The Unity dash was driven by search plugins known as “scopes”. For Unity 7, the scopes framework and the majority of scopes themselves were written in Vala. For the Unity 8, a new version of the framework was written in C++ that simplified parts of the data model and added features to support the phone’s user interface.
With the rest of the team, I helped maintain the set of core scopes and provided support for third party scope developers. This support included developing a package that allowed people to write scopes in the Go programming language.
On the desktop, the music scope relied on the song index created by the media player (either Rhythmbox or Banshee). We didn’t have anything equivalent on the phone, so we needed something to fill that gap.
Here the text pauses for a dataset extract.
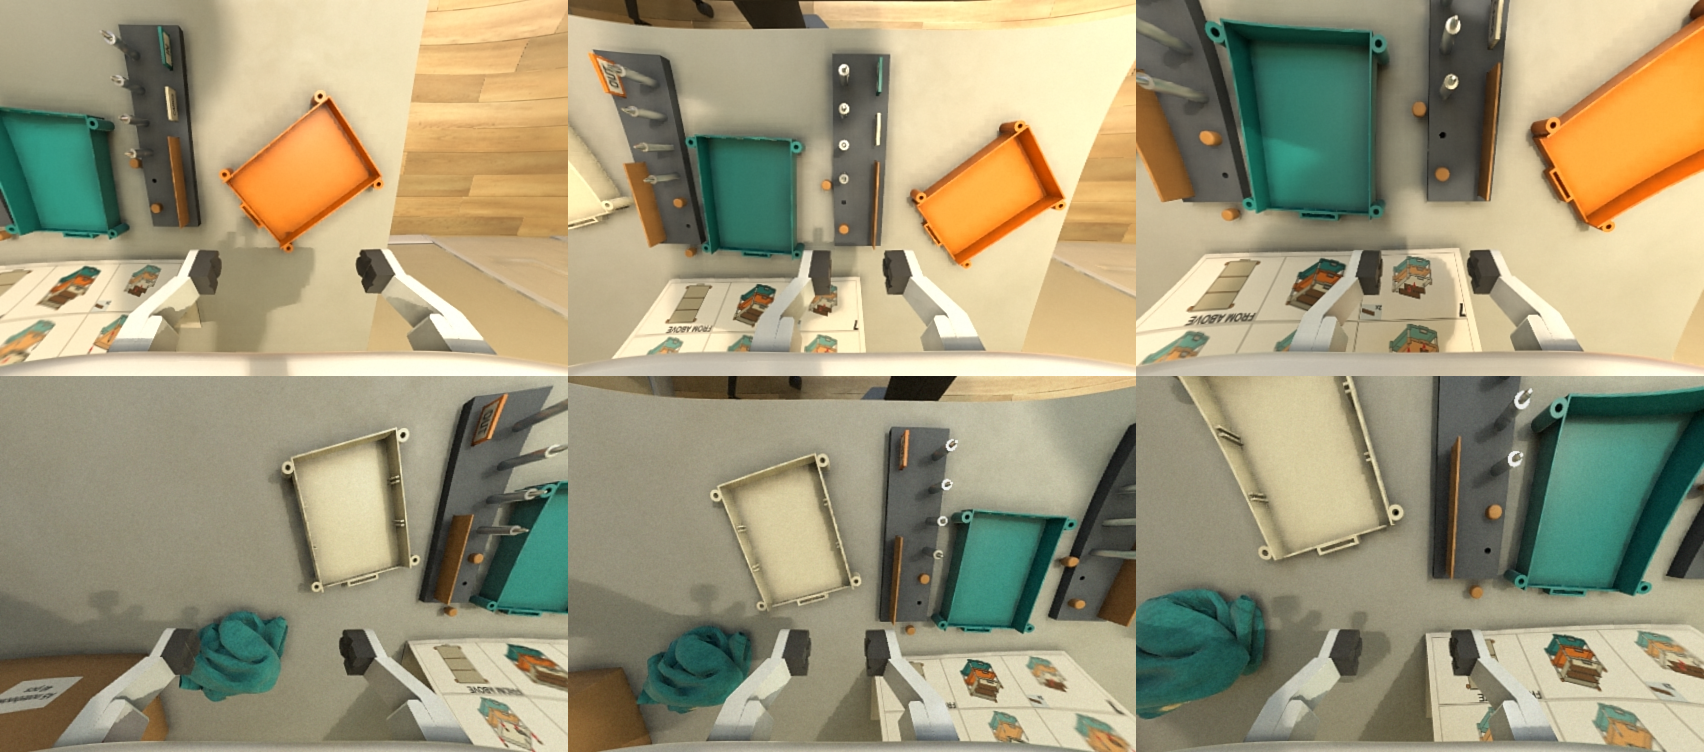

The first attempt was to reuse some code from the old Ubuntu TV
project, but ended up needing something with more stable dependencies.
The result was
mediascanner2: a session service that watches for
changes in a set of directories and then extracts metadata from the
contained files using a combination of
and gstreamer. The results were
stored in a SQLite database to take
advantage of its full text indexing.
While the Unity 8 music and video scopes were the original users of the mediascanner2 index, we later added a Qt/QML interface that acted as the data source for the phone’s music app.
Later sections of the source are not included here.